We sat on benches  and picnic tables and listened to the music.  Men played pool in the adjoining room.  Dianne perceived that some of the patrons were uncomfortable with us in the room, but nobody was unfriendly.  The lady next to her asked where we were from.  "South Side of Chicago," which turned out to be a good answer because it gave us some cred. 

On the stage in the back, a disc jockey was broadcasting rhythm and blues music and singing along to it.  I was somewhat disappointed with the scene because I had expected live music--authentic blues.  In my mind was the 1986 Ralph Macchio movie Crossroads, in which Macchio's character, Eugene, was following the footsteps of blues legend Robert Johnson who was said to have made a pact with the Devil at the Crossroads, located in nearby Cleveland, MS.  It was rumored there was an undiscovered Robert Johnson song, and Eugene was determined to find it.  One memorable line from that movie:  Eugene told his aging Black mentor (played by Joe Seneca) that he had studied at the Julliard School, and Seneca's reply was "Julie who?"


Helena, also known as Helena West Helena, Arkansas (the two towns merged in 2006), is authentic Delta Blues country.  It was the home of such Blues musicians as Sunnyland Slim and Memphis Slim (no relation to gambler Amarillo Slim), and Roosevelt Sykes.  If you're a blues guy, you would have heard of them.  Black musicians, like Mr. Slim and Mr. Slim migrated from the farm to make a few bucks at the many music joints operating in Helena during the Depression.
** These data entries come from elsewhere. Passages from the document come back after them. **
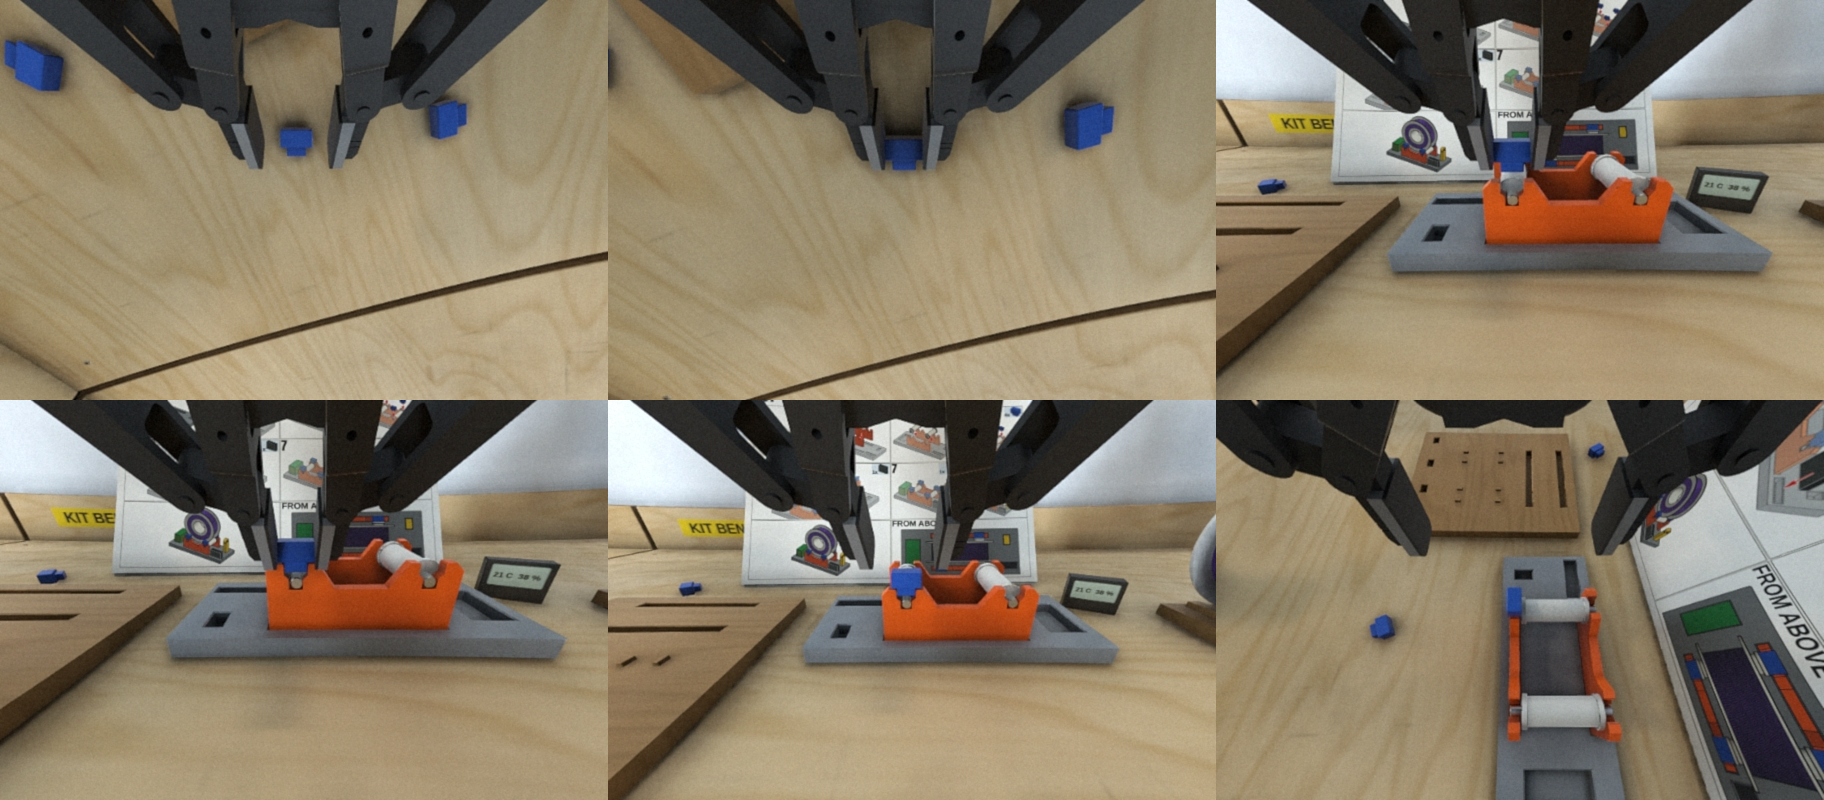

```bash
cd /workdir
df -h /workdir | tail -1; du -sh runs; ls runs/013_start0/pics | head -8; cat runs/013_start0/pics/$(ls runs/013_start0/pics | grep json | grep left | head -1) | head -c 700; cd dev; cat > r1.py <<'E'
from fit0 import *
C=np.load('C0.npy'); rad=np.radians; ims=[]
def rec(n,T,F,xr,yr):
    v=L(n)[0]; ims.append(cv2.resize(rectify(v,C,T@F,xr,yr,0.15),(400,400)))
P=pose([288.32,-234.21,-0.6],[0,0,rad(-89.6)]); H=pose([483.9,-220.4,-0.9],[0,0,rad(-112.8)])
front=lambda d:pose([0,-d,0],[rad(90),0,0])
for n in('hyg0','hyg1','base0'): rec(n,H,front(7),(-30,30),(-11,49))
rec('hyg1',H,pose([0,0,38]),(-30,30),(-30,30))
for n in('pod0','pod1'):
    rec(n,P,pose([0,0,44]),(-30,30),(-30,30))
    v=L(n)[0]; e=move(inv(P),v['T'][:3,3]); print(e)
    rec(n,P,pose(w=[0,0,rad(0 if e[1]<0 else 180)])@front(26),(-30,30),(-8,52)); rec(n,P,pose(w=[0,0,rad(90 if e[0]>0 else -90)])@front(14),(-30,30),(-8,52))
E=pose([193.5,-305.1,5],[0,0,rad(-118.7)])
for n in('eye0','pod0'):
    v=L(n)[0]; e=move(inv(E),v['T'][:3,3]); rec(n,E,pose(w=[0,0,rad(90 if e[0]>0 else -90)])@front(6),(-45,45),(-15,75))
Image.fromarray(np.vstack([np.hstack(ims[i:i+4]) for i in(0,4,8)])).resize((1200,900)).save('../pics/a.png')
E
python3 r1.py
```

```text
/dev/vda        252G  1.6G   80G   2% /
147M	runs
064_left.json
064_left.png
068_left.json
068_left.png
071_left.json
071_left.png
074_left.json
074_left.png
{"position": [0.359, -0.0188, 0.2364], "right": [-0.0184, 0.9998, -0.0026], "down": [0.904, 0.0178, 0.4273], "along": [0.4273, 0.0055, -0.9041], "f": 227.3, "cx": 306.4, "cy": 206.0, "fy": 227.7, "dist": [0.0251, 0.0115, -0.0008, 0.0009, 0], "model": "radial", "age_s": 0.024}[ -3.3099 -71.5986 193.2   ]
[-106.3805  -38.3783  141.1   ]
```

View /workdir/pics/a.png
Helena is located in Phillips County, one of the poorest in the whole country.  Most of the residents are African American although Country and Western star Conway Twitty grew up in Helena.   The town hosts the annual King Biscuit Blues Festival which attracts 100,000 people each October to see the likes of Muddy Waters and B.B. King perform. 

The deal was that a white businessman formed radio station KFFA in 1941 and agreed to give a group of Black musicians a one hour radio spot if they could find a sponsor.  A local flour mill agreed to sponsor it.  The result was King Biscuit Time, and the radio show continues to this day.  At that time, it was the only radio station to play songs by Black entertainers.  The show airs each weekday at 12:15 P.M. because that is during the lunch hour for its main audience--African American laborers. 

It was time for lunch, and we made our way to Old Sawmill Cafe in Forrest City, Arkansas  where we were treated to some of the best fried chicken we've ever tasted.   Our bellies were full, our vacation was over, and we headed for Chicago as fast as possible to beat the next snow storm.   But it turned out to be like the rest of our trip--we drove smack into the storm in Central Illinois.   We considered finding a motel to spend the night, but the forecast for the next day, Saturday was even worse.   We soldiered on, arriving home after Midnight.